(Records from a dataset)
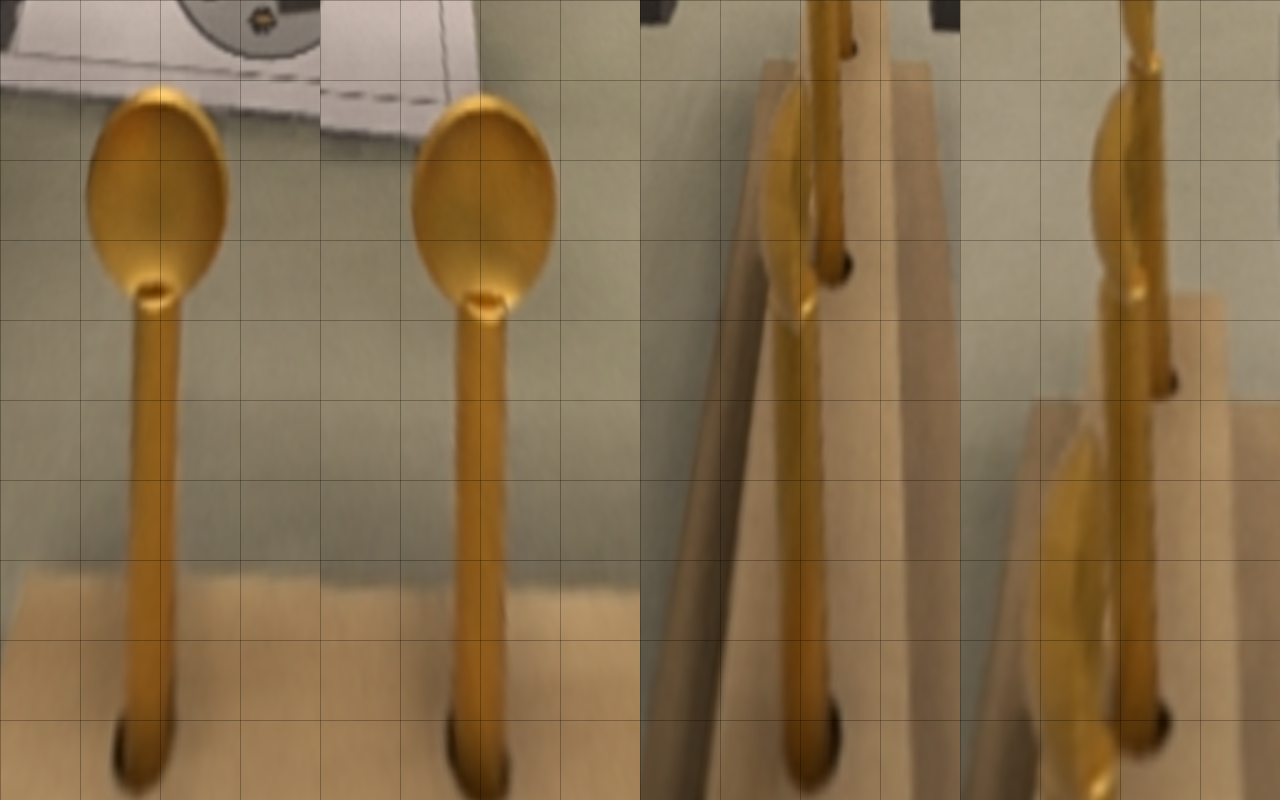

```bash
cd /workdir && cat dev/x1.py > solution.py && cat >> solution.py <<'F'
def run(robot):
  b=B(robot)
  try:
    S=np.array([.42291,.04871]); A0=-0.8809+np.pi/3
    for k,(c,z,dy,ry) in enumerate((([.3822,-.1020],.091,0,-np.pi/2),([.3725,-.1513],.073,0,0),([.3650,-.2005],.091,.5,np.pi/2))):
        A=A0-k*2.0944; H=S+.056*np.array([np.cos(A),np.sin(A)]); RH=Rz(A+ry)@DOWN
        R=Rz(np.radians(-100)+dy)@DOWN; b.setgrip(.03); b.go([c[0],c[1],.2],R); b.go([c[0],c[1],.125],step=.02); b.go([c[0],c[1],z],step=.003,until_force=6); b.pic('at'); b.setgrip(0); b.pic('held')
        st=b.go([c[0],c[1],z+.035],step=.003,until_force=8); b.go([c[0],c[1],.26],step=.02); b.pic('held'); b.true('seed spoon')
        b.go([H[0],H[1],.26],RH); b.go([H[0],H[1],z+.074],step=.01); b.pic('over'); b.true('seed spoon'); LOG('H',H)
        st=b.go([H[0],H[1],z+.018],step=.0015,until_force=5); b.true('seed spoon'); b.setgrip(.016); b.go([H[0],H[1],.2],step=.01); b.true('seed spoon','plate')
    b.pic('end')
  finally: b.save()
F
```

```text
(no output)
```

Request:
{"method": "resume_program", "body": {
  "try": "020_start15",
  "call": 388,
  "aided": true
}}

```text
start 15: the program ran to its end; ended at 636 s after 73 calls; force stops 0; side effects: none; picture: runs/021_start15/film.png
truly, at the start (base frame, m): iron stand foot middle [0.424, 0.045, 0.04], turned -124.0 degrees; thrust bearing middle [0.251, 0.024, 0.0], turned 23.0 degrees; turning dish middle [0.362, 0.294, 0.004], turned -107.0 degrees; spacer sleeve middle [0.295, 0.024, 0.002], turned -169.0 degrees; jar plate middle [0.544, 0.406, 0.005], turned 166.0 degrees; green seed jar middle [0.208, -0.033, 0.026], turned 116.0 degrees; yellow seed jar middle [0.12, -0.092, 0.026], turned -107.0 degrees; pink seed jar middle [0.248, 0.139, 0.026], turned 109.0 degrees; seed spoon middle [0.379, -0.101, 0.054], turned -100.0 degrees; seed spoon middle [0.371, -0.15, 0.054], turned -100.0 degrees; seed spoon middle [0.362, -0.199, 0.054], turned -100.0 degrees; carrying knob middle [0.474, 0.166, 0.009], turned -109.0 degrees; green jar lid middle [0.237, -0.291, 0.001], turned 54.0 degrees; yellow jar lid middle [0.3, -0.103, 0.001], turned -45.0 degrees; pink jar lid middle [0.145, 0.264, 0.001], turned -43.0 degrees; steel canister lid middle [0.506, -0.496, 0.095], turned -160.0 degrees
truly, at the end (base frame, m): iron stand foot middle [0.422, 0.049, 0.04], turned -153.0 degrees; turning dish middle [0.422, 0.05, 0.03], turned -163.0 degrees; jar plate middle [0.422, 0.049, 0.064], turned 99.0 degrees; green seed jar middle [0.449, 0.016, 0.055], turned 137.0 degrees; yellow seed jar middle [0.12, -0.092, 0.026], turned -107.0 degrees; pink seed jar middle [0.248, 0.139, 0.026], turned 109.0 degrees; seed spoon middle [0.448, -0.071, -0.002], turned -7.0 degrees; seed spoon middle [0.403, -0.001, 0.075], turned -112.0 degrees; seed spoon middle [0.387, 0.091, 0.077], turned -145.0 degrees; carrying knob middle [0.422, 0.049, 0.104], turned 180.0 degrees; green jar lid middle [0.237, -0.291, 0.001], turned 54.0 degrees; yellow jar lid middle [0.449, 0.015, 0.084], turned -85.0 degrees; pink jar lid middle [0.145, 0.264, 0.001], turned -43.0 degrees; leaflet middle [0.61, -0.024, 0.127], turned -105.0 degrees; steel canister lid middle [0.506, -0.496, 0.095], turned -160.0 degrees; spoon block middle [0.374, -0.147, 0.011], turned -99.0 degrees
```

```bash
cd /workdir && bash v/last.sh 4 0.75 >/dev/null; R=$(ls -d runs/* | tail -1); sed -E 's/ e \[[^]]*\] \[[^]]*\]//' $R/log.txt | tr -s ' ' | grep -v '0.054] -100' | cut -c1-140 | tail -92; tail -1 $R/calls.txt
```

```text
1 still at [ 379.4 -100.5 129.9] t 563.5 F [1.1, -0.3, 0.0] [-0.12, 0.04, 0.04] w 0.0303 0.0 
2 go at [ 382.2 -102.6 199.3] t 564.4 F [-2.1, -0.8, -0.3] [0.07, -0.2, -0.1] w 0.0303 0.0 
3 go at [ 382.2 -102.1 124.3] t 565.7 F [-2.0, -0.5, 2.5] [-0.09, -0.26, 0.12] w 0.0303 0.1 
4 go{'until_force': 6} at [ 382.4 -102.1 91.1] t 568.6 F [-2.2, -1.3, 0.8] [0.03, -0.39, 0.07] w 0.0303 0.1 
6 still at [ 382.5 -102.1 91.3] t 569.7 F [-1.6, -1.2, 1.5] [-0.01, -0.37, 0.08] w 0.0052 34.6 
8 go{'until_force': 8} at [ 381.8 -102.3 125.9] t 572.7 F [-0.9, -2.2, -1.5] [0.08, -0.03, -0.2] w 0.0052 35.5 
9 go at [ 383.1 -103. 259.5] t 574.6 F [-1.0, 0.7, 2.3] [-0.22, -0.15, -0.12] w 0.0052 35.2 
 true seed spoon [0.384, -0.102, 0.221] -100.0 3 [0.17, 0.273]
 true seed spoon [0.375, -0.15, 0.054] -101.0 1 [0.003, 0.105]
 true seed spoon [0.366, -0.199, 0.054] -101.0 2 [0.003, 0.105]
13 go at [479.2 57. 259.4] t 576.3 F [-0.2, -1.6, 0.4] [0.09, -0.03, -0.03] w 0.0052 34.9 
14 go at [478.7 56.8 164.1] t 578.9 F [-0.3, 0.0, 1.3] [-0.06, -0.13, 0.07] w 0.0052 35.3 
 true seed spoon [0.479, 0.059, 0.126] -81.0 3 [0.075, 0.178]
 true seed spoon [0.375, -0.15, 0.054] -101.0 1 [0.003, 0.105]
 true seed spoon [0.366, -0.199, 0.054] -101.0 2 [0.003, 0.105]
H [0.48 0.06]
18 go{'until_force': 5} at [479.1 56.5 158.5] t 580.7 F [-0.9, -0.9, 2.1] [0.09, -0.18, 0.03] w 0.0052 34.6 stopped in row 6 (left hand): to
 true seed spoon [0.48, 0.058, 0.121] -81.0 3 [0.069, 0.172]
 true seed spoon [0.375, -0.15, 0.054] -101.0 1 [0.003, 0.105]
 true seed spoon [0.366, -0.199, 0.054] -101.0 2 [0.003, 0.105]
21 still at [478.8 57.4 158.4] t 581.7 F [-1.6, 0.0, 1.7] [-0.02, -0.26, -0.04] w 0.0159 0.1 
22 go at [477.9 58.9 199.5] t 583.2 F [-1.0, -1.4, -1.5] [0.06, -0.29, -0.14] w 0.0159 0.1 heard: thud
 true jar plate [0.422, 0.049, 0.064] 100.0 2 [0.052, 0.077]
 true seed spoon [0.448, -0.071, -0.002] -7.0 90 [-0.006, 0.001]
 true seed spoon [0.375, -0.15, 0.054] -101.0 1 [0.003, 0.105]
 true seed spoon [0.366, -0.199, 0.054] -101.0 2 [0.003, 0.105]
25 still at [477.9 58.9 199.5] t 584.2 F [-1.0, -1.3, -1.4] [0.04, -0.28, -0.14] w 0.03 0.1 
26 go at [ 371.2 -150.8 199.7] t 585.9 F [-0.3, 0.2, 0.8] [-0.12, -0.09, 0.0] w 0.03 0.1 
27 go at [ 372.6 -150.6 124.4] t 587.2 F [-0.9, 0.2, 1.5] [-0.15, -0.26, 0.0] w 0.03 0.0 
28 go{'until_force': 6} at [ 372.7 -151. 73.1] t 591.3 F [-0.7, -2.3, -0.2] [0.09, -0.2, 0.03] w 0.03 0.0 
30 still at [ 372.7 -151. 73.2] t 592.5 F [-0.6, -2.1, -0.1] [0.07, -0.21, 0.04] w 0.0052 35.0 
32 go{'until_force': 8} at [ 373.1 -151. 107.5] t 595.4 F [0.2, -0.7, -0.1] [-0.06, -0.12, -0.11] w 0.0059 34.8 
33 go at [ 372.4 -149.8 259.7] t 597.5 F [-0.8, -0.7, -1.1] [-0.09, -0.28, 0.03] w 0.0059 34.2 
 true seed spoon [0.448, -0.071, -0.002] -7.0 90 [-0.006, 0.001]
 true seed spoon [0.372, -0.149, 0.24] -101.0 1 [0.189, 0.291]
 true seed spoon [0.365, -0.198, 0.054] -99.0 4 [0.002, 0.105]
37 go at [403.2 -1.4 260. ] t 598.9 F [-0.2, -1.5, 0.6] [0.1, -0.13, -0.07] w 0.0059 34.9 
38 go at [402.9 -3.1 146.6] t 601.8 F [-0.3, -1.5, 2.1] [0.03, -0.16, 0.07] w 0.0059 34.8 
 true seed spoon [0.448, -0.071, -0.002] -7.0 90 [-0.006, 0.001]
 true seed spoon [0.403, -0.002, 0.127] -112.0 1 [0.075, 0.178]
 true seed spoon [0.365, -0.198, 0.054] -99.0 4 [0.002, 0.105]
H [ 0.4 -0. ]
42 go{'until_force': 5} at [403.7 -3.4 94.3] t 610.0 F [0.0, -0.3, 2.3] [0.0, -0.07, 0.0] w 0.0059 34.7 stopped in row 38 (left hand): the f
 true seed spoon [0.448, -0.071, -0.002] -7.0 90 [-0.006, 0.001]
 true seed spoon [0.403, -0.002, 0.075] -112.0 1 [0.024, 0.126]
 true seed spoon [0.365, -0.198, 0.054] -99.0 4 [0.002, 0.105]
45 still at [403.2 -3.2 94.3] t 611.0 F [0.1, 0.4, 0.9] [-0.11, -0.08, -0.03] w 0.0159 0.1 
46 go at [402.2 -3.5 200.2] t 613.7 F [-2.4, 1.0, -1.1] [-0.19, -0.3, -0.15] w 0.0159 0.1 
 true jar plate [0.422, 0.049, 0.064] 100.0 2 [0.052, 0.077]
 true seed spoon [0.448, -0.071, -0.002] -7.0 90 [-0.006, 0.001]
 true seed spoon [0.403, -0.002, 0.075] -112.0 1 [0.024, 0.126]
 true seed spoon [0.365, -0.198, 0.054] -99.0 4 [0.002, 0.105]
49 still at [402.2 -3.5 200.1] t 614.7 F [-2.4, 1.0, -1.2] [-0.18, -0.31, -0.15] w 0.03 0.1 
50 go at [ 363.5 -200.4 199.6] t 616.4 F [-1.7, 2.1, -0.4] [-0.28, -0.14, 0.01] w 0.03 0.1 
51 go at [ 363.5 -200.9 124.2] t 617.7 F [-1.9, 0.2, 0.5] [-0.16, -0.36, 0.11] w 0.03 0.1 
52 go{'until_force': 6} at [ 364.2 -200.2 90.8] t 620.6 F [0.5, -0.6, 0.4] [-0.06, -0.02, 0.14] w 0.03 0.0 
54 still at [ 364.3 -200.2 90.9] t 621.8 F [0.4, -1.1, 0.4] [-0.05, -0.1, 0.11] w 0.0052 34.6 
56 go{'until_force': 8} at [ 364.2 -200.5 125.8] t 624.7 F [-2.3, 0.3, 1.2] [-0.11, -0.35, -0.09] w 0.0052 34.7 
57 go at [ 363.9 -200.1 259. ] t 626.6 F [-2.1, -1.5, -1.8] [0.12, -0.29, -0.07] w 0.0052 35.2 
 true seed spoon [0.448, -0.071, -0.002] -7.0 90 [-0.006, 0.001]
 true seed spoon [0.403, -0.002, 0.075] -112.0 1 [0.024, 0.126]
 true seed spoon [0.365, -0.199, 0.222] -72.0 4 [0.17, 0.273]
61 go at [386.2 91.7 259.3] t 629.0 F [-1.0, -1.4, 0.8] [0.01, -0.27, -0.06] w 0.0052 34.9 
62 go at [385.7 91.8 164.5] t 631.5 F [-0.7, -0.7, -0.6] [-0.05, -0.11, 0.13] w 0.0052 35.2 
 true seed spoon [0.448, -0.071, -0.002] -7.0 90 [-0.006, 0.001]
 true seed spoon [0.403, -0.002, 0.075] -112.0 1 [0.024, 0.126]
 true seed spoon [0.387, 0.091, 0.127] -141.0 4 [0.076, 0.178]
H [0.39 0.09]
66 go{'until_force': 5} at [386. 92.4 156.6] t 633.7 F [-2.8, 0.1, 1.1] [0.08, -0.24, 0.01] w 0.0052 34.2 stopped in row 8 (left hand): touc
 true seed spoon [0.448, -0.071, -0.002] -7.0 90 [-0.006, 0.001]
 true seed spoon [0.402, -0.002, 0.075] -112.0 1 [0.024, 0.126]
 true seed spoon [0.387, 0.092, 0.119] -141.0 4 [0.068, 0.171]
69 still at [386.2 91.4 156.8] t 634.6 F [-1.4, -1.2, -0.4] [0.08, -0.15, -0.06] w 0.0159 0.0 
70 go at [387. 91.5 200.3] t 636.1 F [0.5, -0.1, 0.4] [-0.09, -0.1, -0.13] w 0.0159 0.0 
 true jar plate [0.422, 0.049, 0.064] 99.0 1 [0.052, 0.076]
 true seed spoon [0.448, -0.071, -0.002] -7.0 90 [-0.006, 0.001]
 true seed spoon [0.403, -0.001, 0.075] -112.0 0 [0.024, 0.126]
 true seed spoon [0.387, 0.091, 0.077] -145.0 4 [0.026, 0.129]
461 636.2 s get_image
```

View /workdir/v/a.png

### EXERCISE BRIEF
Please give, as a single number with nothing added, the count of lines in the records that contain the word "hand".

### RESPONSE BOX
3